Canada's Finance Minister Jim Flaherty announced Friday the government will buy mortgage debt worth 25 billion Canadian dollars (21.5 billion U.S. dollars) from Canadian banks in a bid to stabilize the lending industry and encourage banks to lower interest rates.
Flaherty made the announcement Friday before heading to Washington to meet with other G-7 finance ministers to formulate a plan for dealing with the current economic turbulence.
That will ease pressure on banks and other lenders, and prompt banks to lower their lending rates for Canadians, sparking renewed buying activity, according to Flaherty.
He said the plan is an "efficient, cost-effective and safe way to support lending in Canada that comes at no fiscal cost to taxpayers."
Flaherty maintained the position of the Conservative government that the economy is still strong and well protected from U.S.-style economic turbulence resulting from the sub-prime mortgage crunch.
He said Canadian banks and financial institutions are "sound and well-capitalized, and less-leveraged than their international peers."

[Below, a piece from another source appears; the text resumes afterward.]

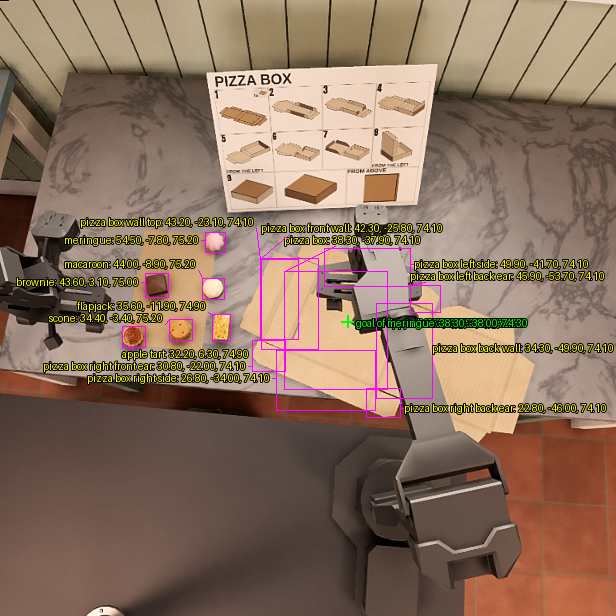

Prime Minister Stephen Harper has also sought to reassure Canadians that the economy is stronger than its U.S. counterpart, and will weather the economic storm.
Over a year ago, Harper warned the economy was headed for a slowdown and Canadians shouldn't expect major spending from the government.
The opposition has accused Harper of taking a "do nothing" approach, but he maintains his government has been quietly preparing for the slowdown and shouldn't take drastic reactionary steps now.